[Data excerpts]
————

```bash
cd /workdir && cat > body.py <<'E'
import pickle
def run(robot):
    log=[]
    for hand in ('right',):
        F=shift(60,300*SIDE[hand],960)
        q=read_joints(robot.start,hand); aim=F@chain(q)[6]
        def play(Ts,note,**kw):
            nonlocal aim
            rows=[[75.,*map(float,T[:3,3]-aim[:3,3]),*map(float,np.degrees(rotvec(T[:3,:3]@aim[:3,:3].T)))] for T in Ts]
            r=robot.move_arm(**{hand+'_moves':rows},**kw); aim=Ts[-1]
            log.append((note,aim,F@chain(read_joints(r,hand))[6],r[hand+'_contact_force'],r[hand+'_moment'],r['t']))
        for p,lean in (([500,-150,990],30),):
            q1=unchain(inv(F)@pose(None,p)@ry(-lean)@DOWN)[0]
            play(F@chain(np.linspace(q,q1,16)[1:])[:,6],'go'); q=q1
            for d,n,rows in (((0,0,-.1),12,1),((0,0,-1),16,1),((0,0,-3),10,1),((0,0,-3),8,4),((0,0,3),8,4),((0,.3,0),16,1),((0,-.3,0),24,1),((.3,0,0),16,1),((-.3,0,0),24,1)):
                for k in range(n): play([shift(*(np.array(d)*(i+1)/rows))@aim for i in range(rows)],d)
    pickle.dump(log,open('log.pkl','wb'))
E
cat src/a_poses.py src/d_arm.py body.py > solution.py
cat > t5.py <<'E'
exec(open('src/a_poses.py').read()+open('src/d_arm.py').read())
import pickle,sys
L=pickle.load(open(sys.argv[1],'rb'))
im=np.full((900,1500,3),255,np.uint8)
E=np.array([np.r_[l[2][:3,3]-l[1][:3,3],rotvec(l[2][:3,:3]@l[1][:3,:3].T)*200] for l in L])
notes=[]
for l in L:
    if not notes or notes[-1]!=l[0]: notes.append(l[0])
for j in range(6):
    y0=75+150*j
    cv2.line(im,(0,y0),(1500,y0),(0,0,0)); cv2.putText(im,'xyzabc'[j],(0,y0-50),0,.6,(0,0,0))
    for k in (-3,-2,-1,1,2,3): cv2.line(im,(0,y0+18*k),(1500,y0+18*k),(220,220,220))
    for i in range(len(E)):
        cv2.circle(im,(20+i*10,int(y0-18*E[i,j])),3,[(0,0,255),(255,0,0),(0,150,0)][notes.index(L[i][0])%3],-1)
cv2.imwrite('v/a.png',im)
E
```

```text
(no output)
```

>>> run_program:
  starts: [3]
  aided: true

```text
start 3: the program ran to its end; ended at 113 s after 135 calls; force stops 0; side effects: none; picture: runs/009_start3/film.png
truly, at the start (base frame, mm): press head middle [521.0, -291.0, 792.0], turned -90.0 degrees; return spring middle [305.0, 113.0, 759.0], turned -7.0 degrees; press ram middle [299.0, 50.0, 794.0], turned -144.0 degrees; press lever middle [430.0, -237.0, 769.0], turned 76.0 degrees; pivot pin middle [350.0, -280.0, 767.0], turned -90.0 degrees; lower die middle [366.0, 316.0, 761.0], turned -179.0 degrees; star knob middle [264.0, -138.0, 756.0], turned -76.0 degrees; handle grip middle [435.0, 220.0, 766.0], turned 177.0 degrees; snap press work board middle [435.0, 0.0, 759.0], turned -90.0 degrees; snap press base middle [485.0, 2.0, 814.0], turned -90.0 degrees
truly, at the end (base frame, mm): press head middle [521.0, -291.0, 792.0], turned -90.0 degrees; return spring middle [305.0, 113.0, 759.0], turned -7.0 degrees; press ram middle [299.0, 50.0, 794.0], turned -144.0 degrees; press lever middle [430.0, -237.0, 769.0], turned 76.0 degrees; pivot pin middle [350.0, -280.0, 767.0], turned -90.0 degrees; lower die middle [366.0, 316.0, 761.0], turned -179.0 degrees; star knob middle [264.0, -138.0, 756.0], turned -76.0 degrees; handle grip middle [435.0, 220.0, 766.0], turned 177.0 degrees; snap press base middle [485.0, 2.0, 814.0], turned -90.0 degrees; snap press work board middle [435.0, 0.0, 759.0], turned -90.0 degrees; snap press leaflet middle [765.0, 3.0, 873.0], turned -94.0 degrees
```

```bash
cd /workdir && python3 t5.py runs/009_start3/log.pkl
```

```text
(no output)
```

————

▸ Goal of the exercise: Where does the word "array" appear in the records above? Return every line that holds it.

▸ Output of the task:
                for k in range(n): play([shift(*(np.array(d)*(i+1)/rows))@aim for i in range(rows)],d)
E=np.array([np.r_[l[2][:3,3]-l[1][:3,3],rotvec(l[2][:3,:3]@l[1][:3,:3].T)*200] for l in L])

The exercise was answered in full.